Deutsch-polnischer Umweltrat - Expertenrat soll bis Ende September Erkenntnisse über Fischsterben vorlegen

Nicht nur die Oder, sondern auch die deutsch-polnischen Beziehungen schienen zuletzt vergiftet. Umso mehr wurde am Montag beim deutsch-polnischen Umweltrat Einigkeit demonstriert. Abschließende Ursachen wurden aber wieder nicht präsentiert.
Bis zum 30. September soll eine Gruppe deutscher und polnischer Expertinnen und Experten Ergebnisse zur Ursache des massiven Fischsterbens in der Oder vorlegen. Das kündigten Bundesumweltministerin Steffi Lemke (Grüne) und ihre polnische Amtskollegin Anna Moskwa am Montag in Bad Saarow an. Bei einem deutsch-polnischen Umweltrat in der brandenburgischen Stadt stand das Fischsterben oben auf der Tagesordnung.
Beide Seiten versuchten Wogen zu glätten
Dabei versuchten beide Seiten, die Wogen zwischen beiden Ländern zu glätten. So betonte Moskwa, dass "der Fluss und die Umwelt die Dinge sind, die uns verbinden und nicht trennen sollten. Das war unsere Vorgehensweise bei den Beratungen". Auch ihre deutsche Kollegin Steffi Lemke betonte die konstruktive Zusammenarbeit.
Noch vor Kurzem hatte Moskwa als Reaktion auf in Deutschland gefundene Pestizidwerte im Oderwasser die Bundesrepublik beschuldigt, "Fake News" zu verbreiten. Der polnischen Seite war in diesem Zusammenhang ein zäher Informationsfluss vorgeworfen worden.

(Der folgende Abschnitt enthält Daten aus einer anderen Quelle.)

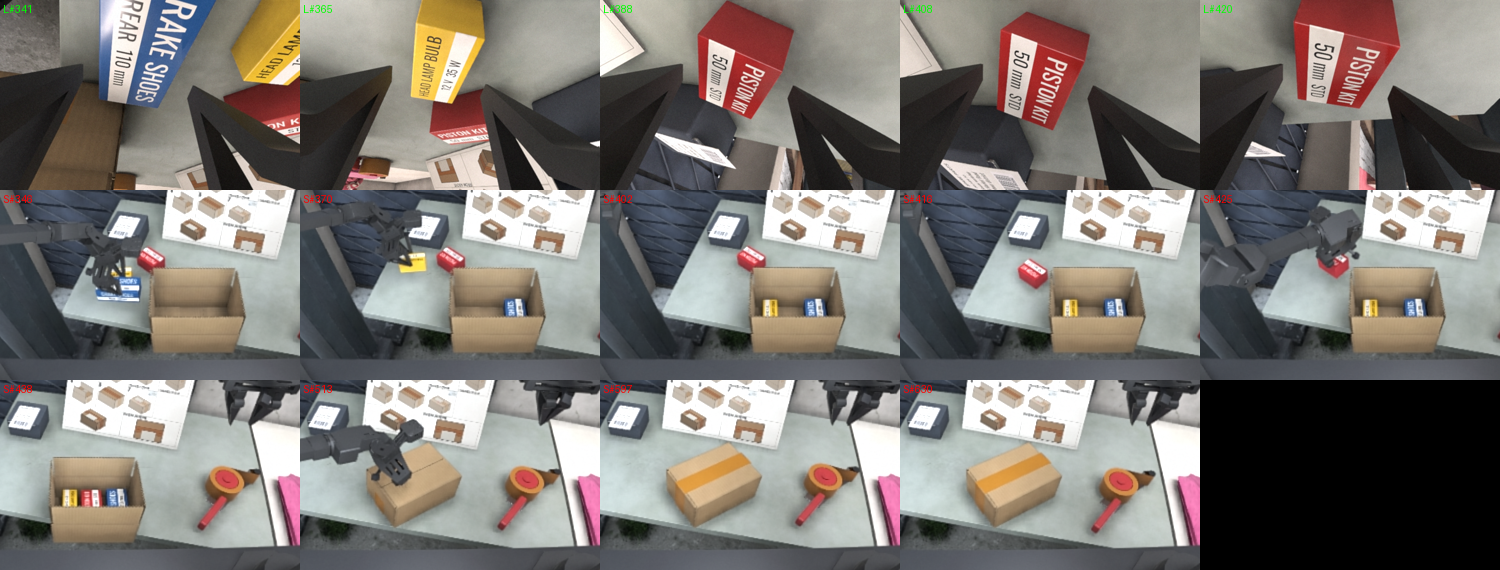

Weiter nebulöser Ursachenmix - Klarheit erst in vier Wochen erwartet
So richtig konkrete Ergebnisse zu den Ursachen gab es beim Umweltrat am Montag allerdings nicht. Lemke und Moskwa erklärten, dass sie nach wie vor davon ausgingen, dass es wahrscheinlich an der Hitze, chemischen Einleitungen und giftigen Algen in der Oder liege.
Über die Art der Einleitungen sagte Lemke nichts. Allerdings: "Wo die Stoffe eingeleitet wurden, die zur Erhöhung des Salzgehaltes führten, ist gegenwärtig noch unklar." Die Fische seien aber nicht zuerst auf deutscher Seite gestorben, die Ursache müsse weiter stromaufwärts erfolgen, erklärte die deutsche Ministerin.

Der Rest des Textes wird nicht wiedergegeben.